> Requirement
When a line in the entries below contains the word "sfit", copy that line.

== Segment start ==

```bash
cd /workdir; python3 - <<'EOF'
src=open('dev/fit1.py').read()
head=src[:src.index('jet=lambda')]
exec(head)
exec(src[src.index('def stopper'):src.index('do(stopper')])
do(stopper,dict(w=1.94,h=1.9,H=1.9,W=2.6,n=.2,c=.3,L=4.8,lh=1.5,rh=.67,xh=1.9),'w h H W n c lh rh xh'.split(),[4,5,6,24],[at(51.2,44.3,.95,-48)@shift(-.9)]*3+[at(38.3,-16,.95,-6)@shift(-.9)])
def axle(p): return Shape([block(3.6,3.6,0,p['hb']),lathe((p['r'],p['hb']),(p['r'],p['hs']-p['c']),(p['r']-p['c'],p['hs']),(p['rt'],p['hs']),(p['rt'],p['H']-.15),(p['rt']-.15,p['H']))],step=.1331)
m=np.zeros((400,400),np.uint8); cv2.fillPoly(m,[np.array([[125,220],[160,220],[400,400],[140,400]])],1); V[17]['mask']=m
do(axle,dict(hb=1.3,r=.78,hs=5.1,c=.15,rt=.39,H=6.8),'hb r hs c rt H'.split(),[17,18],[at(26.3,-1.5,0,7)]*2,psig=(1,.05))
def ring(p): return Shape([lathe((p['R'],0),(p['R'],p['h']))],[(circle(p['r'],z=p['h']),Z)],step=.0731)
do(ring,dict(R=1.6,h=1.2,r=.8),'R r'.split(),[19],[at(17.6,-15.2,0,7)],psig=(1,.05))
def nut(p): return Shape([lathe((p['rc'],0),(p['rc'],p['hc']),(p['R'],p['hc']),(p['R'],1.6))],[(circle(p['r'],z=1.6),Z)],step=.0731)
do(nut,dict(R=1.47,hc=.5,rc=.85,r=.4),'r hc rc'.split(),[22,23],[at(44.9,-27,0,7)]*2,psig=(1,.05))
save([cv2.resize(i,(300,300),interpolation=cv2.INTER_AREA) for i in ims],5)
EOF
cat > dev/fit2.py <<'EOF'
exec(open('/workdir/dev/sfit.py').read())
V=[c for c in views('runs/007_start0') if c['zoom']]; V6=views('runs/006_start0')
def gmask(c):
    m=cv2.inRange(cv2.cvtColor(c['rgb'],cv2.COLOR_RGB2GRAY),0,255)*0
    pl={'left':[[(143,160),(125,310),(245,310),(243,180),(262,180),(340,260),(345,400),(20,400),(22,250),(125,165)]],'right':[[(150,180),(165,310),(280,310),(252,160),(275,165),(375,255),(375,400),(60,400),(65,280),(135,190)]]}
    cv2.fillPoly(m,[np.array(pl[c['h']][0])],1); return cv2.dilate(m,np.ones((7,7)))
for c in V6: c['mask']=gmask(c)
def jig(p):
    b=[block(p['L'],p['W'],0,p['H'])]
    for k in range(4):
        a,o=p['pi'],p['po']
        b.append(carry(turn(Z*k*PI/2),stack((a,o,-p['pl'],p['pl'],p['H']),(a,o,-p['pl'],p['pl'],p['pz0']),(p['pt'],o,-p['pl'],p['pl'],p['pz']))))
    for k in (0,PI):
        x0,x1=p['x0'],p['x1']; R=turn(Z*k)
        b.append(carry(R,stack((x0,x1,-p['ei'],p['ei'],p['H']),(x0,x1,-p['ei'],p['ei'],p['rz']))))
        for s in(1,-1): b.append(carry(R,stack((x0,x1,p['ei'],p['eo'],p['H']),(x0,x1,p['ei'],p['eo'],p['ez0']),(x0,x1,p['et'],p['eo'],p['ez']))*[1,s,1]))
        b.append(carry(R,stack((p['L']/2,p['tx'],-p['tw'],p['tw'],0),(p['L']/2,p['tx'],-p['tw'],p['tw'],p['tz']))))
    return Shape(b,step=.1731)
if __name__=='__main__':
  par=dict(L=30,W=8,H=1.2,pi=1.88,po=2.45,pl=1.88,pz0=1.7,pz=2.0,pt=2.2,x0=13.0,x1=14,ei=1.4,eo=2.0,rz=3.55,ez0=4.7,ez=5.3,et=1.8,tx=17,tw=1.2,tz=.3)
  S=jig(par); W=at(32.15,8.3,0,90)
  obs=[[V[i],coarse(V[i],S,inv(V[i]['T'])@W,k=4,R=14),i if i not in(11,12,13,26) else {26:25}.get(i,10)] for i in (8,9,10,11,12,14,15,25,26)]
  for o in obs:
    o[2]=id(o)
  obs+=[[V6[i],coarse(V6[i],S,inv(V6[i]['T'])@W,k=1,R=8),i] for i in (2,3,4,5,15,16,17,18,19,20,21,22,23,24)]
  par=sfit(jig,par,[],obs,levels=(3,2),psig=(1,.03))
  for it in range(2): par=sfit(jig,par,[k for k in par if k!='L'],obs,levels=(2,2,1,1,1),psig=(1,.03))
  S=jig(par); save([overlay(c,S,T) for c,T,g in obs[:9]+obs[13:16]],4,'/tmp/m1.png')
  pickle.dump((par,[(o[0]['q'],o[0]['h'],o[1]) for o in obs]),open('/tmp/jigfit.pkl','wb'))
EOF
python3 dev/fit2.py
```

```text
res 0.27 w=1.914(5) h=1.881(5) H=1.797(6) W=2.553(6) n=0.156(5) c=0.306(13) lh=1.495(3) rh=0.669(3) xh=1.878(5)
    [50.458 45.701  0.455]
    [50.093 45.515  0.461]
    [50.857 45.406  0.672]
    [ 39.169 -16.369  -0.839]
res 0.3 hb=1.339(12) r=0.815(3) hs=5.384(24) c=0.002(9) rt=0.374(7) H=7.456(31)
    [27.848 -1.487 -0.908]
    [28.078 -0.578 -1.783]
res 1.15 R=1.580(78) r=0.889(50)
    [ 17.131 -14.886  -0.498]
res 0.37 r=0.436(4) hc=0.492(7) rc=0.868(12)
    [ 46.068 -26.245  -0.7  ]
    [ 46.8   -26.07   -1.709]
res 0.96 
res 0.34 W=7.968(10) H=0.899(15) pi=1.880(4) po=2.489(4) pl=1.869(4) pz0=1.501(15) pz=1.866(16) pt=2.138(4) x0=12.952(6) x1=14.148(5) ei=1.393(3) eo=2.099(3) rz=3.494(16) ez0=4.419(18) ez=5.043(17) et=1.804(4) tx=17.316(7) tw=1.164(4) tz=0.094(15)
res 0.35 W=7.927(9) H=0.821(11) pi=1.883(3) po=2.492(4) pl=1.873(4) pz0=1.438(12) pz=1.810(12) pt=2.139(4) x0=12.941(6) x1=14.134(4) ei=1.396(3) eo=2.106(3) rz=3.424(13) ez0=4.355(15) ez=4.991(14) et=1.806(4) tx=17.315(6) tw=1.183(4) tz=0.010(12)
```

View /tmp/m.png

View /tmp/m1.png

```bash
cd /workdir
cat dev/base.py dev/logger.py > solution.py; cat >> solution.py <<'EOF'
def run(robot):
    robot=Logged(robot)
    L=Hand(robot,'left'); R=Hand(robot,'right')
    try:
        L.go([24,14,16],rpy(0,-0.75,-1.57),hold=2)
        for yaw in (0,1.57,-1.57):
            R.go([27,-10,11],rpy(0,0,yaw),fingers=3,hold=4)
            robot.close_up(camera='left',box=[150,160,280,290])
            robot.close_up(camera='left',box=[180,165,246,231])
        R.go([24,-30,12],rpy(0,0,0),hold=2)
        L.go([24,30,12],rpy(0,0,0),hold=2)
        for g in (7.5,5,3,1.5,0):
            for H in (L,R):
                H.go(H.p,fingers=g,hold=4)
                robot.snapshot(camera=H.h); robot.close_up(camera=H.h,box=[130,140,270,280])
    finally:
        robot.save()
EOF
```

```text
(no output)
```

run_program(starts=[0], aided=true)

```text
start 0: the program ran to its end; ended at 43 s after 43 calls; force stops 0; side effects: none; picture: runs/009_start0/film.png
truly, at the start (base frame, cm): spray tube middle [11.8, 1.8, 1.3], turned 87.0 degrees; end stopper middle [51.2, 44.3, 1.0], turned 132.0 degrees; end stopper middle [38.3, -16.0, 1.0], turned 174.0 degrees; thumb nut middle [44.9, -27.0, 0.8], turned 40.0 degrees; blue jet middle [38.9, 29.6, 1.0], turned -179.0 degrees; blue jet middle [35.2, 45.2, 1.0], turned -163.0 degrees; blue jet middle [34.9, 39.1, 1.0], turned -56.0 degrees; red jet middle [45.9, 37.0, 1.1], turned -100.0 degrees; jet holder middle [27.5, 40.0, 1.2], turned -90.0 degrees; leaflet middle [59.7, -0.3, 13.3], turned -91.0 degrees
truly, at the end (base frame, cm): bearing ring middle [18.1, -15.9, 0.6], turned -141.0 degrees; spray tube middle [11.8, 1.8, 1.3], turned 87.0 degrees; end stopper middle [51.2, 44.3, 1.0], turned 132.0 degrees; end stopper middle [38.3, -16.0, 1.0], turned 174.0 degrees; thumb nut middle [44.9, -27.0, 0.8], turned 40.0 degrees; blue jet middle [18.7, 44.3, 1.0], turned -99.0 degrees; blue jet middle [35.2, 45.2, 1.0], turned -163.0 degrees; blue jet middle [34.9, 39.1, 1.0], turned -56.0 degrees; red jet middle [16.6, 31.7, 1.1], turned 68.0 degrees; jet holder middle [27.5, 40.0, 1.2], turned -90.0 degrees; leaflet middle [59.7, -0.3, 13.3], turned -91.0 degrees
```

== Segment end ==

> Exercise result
exec(open('/workdir/dev/sfit.py').read())
  par=sfit(jig,par,[],obs,levels=(3,2),psig=(1,.03))
  for it in range(2): par=sfit(jig,par,[k for k in par if k!='L'],obs,levels=(2,2,1,1,1),psig=(1,.03))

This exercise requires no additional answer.